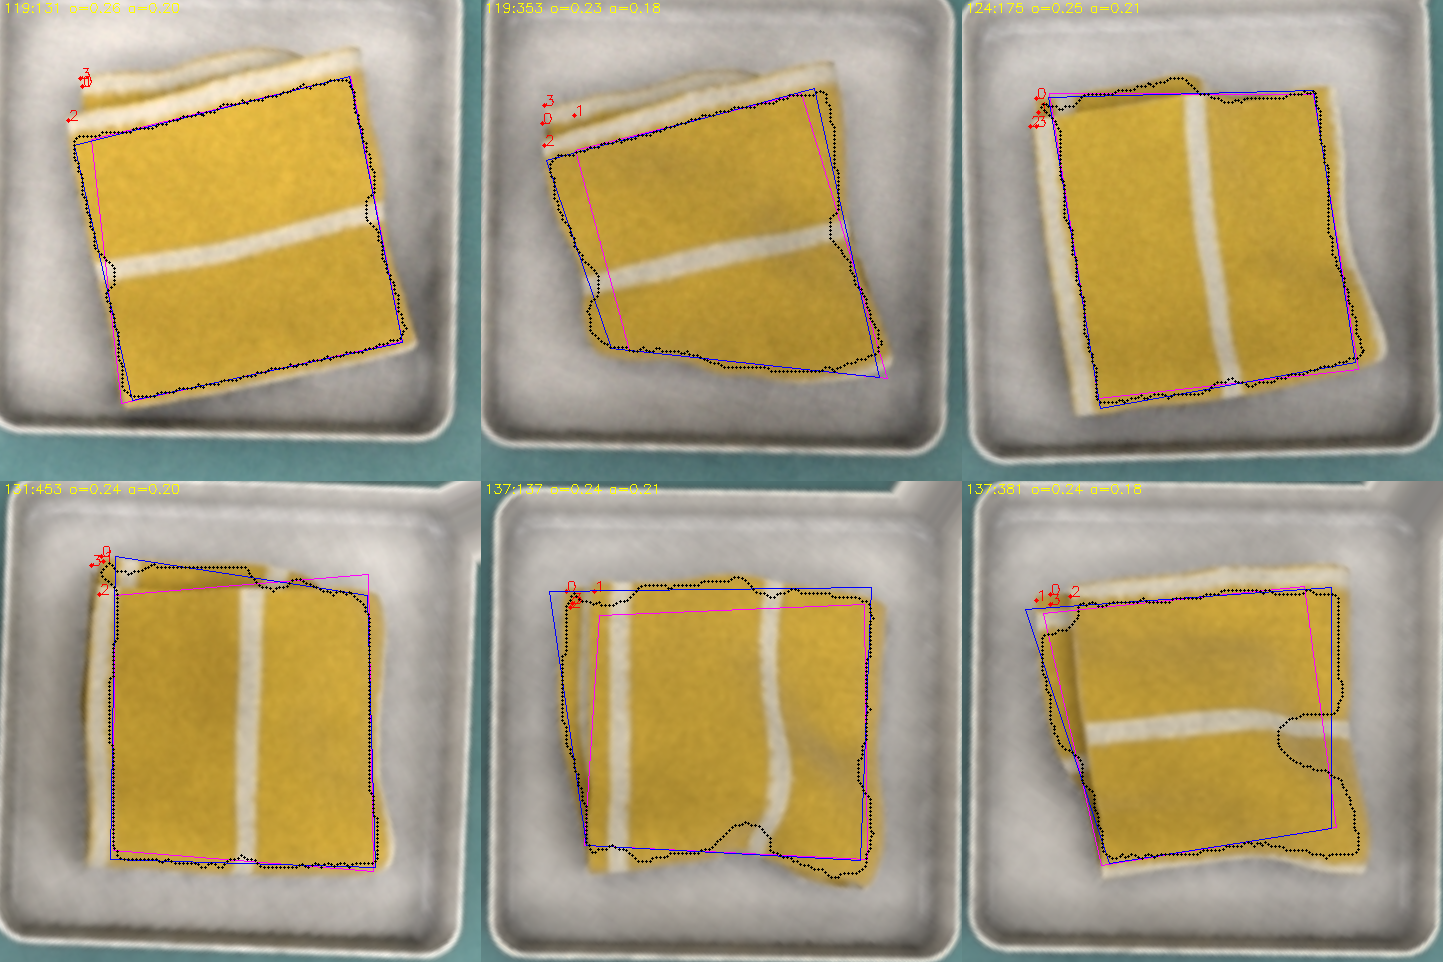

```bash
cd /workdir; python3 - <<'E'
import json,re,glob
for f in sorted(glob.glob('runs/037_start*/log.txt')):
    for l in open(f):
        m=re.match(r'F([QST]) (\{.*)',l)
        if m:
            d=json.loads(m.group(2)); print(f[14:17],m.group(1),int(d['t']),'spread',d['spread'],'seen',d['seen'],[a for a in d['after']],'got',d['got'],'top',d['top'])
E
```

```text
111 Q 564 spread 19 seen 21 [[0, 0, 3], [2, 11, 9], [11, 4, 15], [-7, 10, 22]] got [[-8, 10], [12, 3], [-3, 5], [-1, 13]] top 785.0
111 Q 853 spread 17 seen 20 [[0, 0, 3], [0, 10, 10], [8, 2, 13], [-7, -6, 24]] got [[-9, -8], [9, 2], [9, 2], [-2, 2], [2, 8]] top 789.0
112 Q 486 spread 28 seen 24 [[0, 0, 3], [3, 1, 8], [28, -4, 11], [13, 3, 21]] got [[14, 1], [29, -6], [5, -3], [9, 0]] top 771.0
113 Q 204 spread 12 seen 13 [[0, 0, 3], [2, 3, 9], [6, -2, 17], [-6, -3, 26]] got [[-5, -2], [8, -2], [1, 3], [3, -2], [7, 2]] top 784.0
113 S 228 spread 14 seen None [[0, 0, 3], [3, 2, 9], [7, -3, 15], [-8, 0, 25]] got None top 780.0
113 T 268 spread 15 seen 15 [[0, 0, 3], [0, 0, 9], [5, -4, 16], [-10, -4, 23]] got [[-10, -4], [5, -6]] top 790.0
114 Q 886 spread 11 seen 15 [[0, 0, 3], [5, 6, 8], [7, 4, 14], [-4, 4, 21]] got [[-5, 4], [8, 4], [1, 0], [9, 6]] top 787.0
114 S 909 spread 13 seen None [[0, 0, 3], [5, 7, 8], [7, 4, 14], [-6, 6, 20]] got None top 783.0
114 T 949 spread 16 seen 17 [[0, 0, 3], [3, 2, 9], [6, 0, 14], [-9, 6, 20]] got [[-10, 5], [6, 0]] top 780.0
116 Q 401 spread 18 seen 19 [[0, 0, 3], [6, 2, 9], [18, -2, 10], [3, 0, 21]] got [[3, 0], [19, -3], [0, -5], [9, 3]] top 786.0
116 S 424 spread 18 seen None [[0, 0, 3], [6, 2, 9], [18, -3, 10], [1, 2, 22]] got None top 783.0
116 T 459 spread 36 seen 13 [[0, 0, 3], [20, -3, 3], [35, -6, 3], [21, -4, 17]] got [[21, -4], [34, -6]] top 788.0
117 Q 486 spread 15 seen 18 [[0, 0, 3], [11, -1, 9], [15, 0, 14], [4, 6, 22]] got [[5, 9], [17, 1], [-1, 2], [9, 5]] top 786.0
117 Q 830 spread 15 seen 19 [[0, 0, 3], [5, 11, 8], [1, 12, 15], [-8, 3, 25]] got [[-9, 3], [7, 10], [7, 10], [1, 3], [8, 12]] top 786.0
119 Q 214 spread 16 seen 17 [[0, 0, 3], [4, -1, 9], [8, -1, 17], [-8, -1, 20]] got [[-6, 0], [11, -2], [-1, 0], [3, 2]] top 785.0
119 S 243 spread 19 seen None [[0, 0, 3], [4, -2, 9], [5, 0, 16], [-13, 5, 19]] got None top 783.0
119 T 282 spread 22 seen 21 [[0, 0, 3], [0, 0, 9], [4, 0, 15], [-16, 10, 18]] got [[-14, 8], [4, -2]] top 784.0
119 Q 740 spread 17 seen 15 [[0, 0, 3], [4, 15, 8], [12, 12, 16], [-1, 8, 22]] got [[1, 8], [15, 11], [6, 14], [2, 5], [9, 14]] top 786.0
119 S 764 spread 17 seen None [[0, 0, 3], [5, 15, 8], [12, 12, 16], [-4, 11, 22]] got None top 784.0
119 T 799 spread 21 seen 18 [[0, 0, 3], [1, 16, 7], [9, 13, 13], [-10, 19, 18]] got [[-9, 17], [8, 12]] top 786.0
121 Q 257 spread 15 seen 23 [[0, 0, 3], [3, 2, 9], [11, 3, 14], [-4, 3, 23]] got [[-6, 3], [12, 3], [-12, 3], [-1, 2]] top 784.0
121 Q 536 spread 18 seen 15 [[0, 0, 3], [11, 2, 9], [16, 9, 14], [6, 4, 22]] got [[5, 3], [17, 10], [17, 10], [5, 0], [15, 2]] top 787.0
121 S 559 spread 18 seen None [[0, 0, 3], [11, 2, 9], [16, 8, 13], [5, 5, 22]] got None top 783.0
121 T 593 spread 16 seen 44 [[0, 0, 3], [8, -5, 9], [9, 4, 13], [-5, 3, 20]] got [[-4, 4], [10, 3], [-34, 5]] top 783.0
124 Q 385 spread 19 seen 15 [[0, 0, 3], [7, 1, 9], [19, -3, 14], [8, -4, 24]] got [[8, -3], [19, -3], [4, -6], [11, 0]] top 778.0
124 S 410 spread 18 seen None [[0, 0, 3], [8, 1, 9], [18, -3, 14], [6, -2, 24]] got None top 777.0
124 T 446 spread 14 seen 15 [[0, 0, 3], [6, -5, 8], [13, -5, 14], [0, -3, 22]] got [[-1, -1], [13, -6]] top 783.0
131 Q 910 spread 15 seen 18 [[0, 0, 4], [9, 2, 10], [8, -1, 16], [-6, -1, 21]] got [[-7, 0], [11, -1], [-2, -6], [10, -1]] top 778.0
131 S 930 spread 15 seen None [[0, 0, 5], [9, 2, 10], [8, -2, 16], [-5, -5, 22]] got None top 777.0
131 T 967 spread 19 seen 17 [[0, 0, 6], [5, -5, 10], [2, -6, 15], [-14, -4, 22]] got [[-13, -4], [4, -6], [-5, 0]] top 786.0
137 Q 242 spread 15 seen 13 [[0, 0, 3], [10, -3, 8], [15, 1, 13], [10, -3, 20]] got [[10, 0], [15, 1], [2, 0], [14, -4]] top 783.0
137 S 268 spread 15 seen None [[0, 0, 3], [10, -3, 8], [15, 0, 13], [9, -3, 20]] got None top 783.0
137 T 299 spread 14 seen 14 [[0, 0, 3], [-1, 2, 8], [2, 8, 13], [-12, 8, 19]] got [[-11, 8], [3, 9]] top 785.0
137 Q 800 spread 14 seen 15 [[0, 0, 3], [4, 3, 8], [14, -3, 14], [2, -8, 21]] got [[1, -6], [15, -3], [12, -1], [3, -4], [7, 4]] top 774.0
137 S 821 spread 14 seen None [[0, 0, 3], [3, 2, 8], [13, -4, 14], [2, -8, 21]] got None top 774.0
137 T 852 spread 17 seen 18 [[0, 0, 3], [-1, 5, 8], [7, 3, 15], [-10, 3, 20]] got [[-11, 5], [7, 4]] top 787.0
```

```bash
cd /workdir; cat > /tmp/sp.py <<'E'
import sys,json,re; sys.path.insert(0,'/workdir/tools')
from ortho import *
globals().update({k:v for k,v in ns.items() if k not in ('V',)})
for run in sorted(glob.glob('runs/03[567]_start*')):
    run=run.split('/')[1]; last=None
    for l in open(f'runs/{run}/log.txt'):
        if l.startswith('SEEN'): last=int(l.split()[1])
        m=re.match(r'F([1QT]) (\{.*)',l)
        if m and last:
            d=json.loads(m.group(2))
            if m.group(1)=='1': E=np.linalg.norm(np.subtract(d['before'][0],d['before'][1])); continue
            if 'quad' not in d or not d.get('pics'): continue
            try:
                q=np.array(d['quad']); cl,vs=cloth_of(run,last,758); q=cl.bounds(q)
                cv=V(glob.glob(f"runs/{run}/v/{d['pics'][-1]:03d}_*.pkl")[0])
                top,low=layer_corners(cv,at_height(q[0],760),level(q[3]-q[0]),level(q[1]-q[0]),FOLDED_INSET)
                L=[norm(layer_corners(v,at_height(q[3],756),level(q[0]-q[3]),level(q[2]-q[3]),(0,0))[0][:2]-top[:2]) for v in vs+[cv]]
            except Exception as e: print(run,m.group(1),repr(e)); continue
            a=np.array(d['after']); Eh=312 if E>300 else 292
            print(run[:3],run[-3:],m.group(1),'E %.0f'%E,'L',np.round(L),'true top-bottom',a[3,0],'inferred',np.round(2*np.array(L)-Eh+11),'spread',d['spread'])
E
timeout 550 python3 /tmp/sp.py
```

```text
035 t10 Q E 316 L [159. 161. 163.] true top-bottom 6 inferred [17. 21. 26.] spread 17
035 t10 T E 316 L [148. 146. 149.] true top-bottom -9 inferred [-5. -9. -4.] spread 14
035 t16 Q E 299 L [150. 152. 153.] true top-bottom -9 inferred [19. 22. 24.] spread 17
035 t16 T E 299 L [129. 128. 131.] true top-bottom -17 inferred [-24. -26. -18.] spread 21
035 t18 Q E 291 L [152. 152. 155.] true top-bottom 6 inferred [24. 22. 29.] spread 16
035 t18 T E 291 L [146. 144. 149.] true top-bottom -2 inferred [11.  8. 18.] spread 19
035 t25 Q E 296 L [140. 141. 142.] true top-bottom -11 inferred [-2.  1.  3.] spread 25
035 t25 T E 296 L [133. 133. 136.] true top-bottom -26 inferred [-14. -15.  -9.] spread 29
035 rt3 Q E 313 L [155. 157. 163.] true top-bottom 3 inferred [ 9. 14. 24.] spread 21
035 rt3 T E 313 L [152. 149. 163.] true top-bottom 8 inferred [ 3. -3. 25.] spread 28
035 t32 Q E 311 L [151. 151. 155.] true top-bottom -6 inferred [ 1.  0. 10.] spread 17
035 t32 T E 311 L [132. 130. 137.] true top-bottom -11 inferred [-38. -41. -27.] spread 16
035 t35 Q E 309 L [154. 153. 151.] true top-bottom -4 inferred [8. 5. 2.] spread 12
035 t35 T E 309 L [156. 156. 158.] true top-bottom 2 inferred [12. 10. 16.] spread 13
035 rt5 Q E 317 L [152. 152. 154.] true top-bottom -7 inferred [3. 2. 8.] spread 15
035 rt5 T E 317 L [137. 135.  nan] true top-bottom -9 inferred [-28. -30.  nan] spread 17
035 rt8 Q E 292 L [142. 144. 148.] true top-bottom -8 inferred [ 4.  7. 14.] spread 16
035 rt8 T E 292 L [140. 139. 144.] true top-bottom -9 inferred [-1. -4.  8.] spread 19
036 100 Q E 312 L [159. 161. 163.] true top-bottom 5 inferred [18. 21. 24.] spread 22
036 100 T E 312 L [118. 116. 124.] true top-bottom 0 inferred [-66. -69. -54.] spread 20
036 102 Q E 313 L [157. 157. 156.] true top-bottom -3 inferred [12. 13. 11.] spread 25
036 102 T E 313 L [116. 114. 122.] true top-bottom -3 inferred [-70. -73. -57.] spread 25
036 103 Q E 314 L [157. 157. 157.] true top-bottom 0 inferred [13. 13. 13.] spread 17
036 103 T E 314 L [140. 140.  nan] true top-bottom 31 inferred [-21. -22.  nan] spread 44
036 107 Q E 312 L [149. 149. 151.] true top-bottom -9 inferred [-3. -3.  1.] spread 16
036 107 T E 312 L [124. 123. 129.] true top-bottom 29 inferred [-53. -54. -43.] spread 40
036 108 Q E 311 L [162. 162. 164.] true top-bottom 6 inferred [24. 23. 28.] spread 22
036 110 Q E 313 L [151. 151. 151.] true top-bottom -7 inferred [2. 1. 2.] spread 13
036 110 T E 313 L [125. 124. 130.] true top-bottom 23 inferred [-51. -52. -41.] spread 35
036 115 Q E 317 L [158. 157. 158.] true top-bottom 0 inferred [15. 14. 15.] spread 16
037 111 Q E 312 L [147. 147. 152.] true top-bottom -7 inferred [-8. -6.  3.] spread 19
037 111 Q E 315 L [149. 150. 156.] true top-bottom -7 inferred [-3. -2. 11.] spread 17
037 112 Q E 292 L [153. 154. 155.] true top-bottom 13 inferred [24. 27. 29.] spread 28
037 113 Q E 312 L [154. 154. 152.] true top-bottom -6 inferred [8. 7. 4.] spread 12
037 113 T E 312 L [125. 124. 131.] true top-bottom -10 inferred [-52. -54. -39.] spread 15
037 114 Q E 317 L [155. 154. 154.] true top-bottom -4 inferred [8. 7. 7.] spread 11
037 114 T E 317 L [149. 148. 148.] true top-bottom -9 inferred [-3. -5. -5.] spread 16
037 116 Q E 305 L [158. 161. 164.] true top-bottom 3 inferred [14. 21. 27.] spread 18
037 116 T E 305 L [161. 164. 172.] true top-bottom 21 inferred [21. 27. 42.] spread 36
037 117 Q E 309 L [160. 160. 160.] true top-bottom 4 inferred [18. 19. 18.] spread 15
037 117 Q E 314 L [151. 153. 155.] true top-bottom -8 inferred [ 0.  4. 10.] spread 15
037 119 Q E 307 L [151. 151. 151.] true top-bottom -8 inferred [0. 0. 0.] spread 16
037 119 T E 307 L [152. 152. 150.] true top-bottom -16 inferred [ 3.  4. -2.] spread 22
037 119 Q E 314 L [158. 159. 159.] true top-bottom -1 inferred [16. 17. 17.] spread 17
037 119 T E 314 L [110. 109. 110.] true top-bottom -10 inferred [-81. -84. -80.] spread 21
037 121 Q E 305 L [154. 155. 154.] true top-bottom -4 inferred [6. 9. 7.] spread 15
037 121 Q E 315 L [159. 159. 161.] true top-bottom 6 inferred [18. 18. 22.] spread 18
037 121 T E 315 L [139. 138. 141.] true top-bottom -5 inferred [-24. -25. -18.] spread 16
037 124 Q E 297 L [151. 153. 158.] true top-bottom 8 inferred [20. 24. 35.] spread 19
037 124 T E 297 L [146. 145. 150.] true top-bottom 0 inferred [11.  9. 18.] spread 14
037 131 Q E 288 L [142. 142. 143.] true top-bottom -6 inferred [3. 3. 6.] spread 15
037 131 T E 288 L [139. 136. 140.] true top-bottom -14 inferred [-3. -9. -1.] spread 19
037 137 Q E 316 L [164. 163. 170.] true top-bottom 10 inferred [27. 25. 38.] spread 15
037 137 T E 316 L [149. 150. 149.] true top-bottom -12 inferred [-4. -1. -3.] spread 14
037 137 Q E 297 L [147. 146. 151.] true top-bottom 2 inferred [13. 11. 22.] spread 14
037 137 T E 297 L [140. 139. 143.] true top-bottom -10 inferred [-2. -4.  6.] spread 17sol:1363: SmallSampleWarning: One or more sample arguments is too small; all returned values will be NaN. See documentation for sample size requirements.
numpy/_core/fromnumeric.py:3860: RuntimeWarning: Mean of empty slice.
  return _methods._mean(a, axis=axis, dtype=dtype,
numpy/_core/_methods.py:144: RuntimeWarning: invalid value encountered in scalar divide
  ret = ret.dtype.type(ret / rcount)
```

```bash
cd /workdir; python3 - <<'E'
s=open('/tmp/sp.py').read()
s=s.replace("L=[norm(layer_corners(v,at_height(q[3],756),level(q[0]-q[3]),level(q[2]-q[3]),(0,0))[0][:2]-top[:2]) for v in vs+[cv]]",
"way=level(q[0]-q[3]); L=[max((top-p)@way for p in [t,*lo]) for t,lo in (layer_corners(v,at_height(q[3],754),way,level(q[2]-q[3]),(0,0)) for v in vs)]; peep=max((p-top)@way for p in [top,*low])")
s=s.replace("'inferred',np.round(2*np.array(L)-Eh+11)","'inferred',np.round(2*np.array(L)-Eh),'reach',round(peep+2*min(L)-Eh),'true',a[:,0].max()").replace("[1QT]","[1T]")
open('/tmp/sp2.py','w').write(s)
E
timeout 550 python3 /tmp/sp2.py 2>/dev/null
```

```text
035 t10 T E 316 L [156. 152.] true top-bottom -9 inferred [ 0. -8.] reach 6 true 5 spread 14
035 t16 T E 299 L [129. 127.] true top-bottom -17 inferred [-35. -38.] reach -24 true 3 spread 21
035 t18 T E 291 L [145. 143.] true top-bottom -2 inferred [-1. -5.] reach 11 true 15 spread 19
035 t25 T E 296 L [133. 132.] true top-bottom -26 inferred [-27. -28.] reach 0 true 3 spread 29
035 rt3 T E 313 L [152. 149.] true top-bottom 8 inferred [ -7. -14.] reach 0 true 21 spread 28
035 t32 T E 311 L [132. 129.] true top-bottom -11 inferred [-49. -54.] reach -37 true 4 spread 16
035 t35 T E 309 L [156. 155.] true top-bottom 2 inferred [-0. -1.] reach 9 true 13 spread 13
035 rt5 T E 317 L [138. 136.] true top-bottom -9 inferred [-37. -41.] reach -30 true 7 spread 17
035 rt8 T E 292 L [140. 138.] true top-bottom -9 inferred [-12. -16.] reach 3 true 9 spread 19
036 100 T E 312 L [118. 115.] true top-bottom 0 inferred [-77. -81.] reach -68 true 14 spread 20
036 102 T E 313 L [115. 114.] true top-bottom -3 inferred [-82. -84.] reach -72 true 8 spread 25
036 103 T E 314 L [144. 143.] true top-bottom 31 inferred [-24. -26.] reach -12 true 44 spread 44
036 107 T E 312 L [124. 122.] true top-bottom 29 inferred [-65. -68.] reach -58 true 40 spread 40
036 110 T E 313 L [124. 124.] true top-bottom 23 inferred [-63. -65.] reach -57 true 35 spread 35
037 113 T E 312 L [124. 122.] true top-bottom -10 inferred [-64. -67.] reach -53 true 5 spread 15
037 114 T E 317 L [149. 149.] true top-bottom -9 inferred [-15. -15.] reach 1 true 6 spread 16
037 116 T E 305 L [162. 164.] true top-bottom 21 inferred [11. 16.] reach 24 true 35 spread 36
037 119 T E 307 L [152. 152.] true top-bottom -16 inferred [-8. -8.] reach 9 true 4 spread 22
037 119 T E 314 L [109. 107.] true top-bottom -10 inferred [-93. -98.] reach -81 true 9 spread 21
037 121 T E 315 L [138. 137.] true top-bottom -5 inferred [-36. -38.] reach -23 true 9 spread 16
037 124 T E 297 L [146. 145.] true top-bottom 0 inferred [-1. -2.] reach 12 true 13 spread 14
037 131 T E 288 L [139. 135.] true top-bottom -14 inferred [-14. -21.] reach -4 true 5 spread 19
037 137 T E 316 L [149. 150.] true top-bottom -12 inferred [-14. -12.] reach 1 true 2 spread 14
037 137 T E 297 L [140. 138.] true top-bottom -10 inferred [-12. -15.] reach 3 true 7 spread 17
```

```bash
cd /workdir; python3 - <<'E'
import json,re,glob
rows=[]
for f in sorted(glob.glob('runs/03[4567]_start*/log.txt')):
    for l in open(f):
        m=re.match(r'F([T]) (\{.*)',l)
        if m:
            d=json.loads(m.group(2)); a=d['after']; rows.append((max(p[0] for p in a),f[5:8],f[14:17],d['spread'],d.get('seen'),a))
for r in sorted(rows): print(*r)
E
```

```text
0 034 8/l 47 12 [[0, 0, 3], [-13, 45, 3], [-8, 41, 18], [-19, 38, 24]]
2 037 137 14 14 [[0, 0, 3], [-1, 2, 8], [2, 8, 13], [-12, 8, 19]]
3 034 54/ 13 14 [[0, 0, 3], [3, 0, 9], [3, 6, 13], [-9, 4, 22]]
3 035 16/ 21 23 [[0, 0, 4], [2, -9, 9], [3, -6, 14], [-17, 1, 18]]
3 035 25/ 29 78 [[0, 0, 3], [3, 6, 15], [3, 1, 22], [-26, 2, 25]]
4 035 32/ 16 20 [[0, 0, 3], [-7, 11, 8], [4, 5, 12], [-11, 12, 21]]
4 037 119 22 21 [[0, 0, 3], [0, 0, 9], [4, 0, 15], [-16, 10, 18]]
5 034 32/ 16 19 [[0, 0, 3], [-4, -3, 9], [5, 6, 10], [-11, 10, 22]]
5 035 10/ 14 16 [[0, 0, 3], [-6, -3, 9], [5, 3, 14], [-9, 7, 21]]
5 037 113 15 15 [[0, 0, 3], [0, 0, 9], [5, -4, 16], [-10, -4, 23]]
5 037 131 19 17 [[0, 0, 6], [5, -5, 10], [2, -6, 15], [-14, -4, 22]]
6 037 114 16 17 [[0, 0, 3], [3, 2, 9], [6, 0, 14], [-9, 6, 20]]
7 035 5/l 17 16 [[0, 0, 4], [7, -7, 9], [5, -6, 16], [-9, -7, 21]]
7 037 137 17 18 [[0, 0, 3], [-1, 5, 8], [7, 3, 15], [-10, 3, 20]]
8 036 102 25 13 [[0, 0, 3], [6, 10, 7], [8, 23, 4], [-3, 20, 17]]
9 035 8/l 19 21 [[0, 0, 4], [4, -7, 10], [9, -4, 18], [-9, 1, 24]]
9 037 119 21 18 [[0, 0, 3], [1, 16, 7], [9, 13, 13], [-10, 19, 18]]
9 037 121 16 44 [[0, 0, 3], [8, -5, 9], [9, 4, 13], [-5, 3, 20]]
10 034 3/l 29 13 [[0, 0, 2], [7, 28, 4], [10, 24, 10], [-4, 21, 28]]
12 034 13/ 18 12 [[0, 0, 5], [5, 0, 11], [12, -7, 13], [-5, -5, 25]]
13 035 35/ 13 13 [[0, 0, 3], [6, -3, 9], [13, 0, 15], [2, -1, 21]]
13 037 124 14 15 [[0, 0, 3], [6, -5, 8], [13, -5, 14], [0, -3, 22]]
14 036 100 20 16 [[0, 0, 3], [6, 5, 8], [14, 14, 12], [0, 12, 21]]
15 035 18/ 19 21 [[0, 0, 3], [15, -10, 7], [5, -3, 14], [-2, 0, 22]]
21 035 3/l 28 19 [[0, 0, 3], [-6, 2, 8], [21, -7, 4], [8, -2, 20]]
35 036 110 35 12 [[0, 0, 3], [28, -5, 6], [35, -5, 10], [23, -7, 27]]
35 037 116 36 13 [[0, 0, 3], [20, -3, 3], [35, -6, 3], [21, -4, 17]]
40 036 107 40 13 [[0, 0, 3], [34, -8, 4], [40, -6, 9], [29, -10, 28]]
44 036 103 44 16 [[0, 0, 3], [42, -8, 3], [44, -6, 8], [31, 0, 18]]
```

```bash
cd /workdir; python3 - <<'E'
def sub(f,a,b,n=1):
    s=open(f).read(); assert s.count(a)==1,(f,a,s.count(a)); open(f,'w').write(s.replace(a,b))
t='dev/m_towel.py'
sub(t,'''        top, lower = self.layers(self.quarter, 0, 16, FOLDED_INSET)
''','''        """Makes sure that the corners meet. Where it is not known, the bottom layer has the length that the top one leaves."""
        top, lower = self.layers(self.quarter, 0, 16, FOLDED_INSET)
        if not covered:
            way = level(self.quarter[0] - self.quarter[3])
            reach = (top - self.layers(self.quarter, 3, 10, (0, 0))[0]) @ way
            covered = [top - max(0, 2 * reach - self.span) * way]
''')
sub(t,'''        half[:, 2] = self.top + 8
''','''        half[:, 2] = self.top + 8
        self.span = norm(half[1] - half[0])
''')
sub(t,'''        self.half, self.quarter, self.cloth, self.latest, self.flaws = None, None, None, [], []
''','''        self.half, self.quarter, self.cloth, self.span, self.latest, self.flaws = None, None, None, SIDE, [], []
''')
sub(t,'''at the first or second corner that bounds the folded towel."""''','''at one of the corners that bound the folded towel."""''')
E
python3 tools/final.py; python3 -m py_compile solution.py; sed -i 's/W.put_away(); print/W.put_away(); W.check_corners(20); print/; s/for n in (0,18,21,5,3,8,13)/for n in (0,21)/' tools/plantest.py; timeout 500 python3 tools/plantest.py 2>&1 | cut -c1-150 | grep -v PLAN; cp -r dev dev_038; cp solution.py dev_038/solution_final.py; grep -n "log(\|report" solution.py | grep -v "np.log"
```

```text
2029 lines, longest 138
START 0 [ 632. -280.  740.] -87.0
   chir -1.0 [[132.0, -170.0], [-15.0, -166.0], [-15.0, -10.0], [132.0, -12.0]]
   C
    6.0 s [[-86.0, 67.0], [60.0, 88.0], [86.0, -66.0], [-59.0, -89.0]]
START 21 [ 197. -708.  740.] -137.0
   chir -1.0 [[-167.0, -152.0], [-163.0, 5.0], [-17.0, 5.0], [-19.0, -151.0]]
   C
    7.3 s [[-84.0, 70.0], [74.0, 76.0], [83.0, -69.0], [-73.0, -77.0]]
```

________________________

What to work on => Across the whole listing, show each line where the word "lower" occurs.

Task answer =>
sub(t,'''        top, lower = self.layers(self.quarter, 0, 16, FOLDED_INSET)
        top, lower = self.layers(self.quarter, 0, 16, FOLDED_INSET)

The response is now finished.